Этот феномен известен как «дефицит времени»[55] и имеет серьезные последствия. «Манипулируя временем, мы берем кредит у будущего, – говорит профессор экономики Гарвардского университета Сендил Муллайнатан в интервью New York Times, – и завтра у нас будет меньше времени, чем сегодня… Это очень дорогой кредит».
Нетипичные состояния сознания позволяют отвлечься от растущих процентов по кредиту, и люди достигают этого так же, как заглушают внутренних критиков. Чувство времени не локализовано в мозге[56]. Оно отличается от зрения, за которое полностью отвечают затылочные доли мозга. Напротив, время – это распределенное восприятие, рассеянное по всему мозгу, а точнее, по всей префронтальной коре. В состоянии переходной гипофронтальности, когда префронтальная кора отключается, мы теряем чувство времени.
Без возможности отделить прошлое от настоящего и будущего мы погружаемся в своего рода пролонгированное настоящее, которое ученые называют «глубокое сейчас». Энергия, обычно расходуемая на контроль времени, перераспределяется на сосредоточенность и внимание. Мы воспринимаем больший объем данных в секунду и быстрее их обрабатываем, в результате складывается впечатление, что текущий момент длится дольше – именно поэтому «сейчас» в измененном состоянии удлиняется.
Когда внимание сосредоточено на настоящем, мы перестаем сканировать прошлое на предмет болезненных переживаний, повторения которых хотим избежать. Мы перестаем мечтать о завтра, которое должно быть лучше, чем сегодня. При отключенной префронтальной коре мы не можем этого делать.
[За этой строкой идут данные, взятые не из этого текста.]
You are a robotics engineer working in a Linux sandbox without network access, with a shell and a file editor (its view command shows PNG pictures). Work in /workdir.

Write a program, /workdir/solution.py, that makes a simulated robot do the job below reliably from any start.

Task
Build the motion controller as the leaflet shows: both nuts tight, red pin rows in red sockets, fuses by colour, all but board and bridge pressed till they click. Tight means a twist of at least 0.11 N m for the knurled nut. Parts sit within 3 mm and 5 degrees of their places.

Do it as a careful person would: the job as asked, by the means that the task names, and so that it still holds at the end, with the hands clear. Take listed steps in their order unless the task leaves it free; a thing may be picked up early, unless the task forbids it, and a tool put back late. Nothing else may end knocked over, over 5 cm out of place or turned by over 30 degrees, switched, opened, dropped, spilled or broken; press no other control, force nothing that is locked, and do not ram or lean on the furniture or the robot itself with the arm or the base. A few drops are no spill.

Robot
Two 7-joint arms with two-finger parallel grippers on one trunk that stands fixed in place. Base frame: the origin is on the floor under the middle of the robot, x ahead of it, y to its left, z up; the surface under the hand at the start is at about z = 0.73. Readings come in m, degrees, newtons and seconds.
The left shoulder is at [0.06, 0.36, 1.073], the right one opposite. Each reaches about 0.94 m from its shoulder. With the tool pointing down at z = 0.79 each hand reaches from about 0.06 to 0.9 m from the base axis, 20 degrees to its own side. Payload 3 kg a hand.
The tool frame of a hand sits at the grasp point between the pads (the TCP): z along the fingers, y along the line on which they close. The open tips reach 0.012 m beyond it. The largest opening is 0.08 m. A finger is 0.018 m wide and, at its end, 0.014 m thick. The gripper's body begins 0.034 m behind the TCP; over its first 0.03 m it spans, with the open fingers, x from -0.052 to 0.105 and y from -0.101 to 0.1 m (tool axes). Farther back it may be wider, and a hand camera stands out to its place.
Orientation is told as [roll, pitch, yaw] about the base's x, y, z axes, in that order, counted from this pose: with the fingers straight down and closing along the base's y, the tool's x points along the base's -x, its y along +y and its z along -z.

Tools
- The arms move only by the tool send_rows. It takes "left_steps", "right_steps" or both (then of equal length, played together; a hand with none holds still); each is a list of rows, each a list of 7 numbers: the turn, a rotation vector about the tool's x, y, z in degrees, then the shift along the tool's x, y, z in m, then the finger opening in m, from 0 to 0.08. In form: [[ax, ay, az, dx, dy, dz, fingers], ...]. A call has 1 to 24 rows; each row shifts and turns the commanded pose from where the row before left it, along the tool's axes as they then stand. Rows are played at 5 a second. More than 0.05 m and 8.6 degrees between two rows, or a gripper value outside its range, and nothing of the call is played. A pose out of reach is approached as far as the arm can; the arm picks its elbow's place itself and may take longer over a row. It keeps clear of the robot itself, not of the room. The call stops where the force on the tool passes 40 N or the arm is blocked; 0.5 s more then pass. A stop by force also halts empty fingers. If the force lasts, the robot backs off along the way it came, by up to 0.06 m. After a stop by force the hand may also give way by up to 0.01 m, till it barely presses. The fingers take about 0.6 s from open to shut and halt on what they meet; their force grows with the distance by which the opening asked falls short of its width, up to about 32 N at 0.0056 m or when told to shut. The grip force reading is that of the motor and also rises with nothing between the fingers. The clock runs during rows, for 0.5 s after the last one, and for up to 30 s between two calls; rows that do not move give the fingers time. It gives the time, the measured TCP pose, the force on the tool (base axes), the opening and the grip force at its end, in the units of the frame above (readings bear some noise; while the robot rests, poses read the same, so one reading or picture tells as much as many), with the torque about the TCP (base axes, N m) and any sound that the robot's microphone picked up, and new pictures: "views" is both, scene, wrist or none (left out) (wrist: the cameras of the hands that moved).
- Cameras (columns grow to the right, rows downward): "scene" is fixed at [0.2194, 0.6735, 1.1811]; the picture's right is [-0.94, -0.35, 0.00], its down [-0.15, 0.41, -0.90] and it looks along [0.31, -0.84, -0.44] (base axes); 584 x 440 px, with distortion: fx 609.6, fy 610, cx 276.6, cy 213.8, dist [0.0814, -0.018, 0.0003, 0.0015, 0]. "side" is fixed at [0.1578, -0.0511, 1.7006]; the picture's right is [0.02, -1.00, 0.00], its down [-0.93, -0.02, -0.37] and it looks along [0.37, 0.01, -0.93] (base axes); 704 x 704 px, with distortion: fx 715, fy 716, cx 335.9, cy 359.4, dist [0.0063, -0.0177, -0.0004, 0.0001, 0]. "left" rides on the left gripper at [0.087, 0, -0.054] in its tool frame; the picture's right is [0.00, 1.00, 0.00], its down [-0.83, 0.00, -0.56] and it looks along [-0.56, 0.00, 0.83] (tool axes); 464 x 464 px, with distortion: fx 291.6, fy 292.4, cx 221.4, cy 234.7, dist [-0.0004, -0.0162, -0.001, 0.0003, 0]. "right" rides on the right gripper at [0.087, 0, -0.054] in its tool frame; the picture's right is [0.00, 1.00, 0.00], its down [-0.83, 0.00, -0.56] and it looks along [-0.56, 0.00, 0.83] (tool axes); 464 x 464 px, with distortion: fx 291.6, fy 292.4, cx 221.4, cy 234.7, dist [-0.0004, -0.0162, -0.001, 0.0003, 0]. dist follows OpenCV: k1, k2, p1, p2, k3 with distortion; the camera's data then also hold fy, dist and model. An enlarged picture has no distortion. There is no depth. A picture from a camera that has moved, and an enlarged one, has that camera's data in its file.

Мы теряем доступ к наиболее сложной и невротичной части мозга, при этом самая примитивная и реактивная его часть – мозжечковая миндалина, ответственная за реакцию «бей или беги», – тоже отключается.
В своей книге The Time Paradox[57], [58] профессор психологии из Стэнфордского университета Филип Зимбардо, один из ведущих специалистов в области восприятия времени, описывает это следующим образом: «Если вы полностью воспринимаете окружающую действительность и себя в ней, [это] увеличивает промежуток времени, в течение которого вы плывете, держа голову над водой, и можете различать как потенциальные угрозы, так и удовольствия… Вы осознаете свое положение и направление движения и можете корректировать свой путь».
Согласно недавно опубликованным в журнале Psychological Science результатам исследования[59], проведенного коллегами Зимбардо по Стэнфордскому университету Дженнифер Аакер и Мелани Рудд, опыт вневременности настолько силен, что может формировать поведение человека. В ряде экспериментов респонденты, имевшие даже короткий опыт пребывания в состоянии вневременности, «ощущали, что в их распоряжении больше времени, были более терпеливы, активнее проявляли готовность добровольно помогать другим, ценили опыт и знания выше материальных ценностей и испытывали гораздо большее удовлетворение жизнью».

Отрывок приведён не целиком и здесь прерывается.